Several methods were developed to detect the cyclic volatile methylsiloxanes (cVMSs) including octamethylcyclotetrasiloxane (D4), decamethylcyclopentasiloxane (D5), and dodecamethylcyclohexasiloxane (D6) in water, sediment, soil, biota, and biosolid samples. Analytical techniques employed to optimize measurement of this compound class in various matrices included membrane-assisted solvent extraction in water, liquid-solid extraction for sediment, soil, biota, and biosolid samples. A subsequent analysis of the extract was conducted by large-volume injection-gas chromatography-mass spectrometry (LVI-GC-MS). These methods employed no evaporative techniques to avoid potential losses and contamination of the volatile siloxanes. To compensate for the inability to improve detection limits by concentrating final sample extract volumes we used a LVI-GC-MS. Contamination during analysis was minimized by using a septumless GC configuration to avoid cVMS's associated with septum bleed. These methods performed well achieving good linearity, low limits of detection, good precision, recovery, and a wide dynamic range. In addition, stability of cVMS in water and sediment was assessed under various storage conditions.

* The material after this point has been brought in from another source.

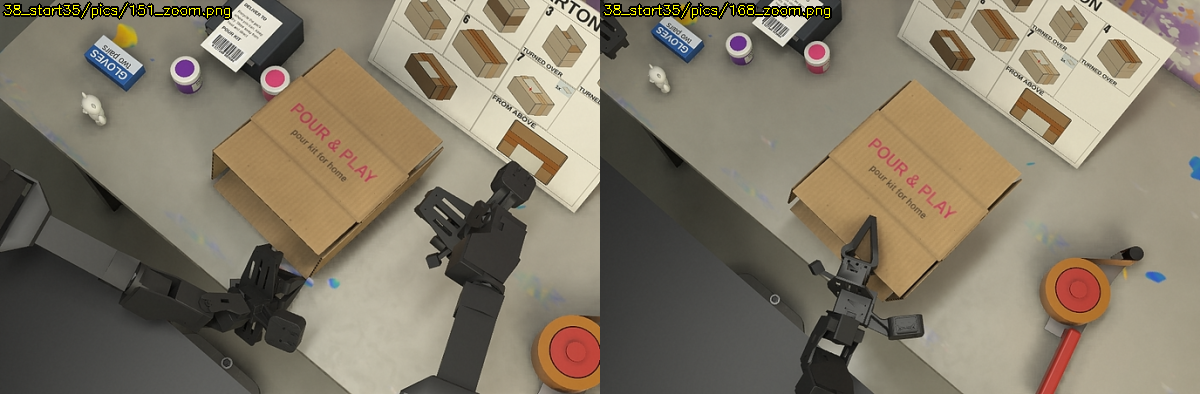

D4 and D5 in Type-I (Milli-Q) water stored at 4°C were stable within 29d; however, significant depletion of D6 (60-70%) occurred only after 3d. Whereas cVMS in sewage influent and effluent were stable at 4°C within 21d. cVMS in sediment sealed in amber glass jars at -20°C and in pentane extracts in vials at -15°C were stable during 1month under both storage conditions.